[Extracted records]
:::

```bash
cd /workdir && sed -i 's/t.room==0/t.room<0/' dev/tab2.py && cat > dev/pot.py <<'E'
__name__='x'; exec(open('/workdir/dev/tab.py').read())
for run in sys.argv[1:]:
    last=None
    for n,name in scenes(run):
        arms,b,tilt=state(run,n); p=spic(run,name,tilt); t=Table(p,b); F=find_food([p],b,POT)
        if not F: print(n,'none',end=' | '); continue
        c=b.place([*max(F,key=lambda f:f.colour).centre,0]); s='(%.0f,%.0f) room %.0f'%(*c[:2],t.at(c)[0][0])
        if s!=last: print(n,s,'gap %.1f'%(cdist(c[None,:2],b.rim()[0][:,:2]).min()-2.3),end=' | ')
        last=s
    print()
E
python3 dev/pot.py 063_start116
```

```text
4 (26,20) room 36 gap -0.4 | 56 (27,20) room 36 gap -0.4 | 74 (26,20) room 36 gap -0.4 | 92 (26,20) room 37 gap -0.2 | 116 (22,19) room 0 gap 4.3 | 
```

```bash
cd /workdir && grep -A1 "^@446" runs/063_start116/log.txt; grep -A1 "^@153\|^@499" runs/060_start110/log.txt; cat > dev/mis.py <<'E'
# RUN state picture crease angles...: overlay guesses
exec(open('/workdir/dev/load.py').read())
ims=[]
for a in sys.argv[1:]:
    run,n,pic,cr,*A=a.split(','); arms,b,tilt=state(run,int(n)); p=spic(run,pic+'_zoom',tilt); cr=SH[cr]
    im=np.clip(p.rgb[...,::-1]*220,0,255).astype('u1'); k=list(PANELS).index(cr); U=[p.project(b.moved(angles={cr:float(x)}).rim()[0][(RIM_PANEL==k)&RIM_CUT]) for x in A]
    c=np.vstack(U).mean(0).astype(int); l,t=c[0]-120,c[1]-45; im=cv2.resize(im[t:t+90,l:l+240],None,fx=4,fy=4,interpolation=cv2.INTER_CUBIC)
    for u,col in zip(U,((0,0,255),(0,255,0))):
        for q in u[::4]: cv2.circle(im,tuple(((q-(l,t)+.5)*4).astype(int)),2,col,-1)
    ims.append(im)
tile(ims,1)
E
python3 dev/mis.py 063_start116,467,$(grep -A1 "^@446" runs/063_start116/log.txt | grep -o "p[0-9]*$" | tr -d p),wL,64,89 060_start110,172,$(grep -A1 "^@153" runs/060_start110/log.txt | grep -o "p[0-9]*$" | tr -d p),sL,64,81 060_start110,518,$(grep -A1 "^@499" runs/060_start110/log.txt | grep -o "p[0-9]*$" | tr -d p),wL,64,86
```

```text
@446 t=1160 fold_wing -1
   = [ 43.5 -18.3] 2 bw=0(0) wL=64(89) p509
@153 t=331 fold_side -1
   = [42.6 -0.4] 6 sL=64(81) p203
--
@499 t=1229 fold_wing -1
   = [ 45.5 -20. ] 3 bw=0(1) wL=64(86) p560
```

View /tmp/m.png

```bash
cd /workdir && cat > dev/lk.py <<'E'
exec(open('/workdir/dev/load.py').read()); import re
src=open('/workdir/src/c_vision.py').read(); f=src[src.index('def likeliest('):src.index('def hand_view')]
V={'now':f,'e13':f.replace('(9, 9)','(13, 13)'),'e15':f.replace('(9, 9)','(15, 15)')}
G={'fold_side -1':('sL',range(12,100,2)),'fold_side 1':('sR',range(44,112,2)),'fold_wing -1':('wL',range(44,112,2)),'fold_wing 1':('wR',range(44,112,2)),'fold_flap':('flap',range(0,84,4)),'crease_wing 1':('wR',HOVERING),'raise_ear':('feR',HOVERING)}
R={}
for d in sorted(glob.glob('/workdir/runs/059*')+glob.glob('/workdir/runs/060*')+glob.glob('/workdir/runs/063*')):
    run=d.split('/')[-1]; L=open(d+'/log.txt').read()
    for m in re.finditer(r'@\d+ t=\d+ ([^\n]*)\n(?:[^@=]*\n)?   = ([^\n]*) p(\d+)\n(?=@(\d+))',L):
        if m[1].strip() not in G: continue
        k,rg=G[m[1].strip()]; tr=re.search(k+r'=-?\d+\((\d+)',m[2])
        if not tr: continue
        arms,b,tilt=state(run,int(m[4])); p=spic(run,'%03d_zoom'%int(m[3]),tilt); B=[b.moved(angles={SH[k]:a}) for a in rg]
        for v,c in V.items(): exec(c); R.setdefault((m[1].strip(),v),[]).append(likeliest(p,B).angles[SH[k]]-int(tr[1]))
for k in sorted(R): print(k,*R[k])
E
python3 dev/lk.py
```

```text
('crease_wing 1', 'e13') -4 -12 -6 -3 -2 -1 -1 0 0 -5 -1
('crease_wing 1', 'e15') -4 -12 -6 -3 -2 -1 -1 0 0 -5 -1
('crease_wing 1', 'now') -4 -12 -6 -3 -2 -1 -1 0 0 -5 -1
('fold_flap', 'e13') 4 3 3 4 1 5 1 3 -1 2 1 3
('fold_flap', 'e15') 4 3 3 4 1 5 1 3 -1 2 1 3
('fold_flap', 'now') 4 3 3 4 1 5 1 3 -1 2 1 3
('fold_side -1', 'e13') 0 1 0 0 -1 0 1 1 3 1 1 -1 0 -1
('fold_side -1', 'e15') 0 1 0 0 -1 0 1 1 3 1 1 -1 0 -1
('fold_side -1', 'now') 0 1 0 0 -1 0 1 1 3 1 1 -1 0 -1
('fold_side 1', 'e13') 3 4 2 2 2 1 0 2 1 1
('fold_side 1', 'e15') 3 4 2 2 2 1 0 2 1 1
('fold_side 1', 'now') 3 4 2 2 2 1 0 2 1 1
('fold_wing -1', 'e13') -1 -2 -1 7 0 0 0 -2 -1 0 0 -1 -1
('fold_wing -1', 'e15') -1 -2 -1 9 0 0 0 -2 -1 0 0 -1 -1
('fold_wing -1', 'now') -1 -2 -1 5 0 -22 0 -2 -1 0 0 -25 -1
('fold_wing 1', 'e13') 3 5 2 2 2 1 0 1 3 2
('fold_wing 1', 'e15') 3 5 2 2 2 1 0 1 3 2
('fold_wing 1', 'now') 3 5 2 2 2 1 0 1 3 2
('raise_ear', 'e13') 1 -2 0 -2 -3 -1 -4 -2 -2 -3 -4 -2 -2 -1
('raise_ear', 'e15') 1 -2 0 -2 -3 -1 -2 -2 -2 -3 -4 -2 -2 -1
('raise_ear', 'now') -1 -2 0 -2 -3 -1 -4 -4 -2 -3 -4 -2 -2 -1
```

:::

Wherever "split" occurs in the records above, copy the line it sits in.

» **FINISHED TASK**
    run,n,pic,cr,*A=a.split(','); arms,b,tilt=state(run,int(n)); p=spic(run,pic+'_zoom',tilt); cr=SH[cr]
    run=d.split('/')[-1]; L=open(d+'/log.txt').read()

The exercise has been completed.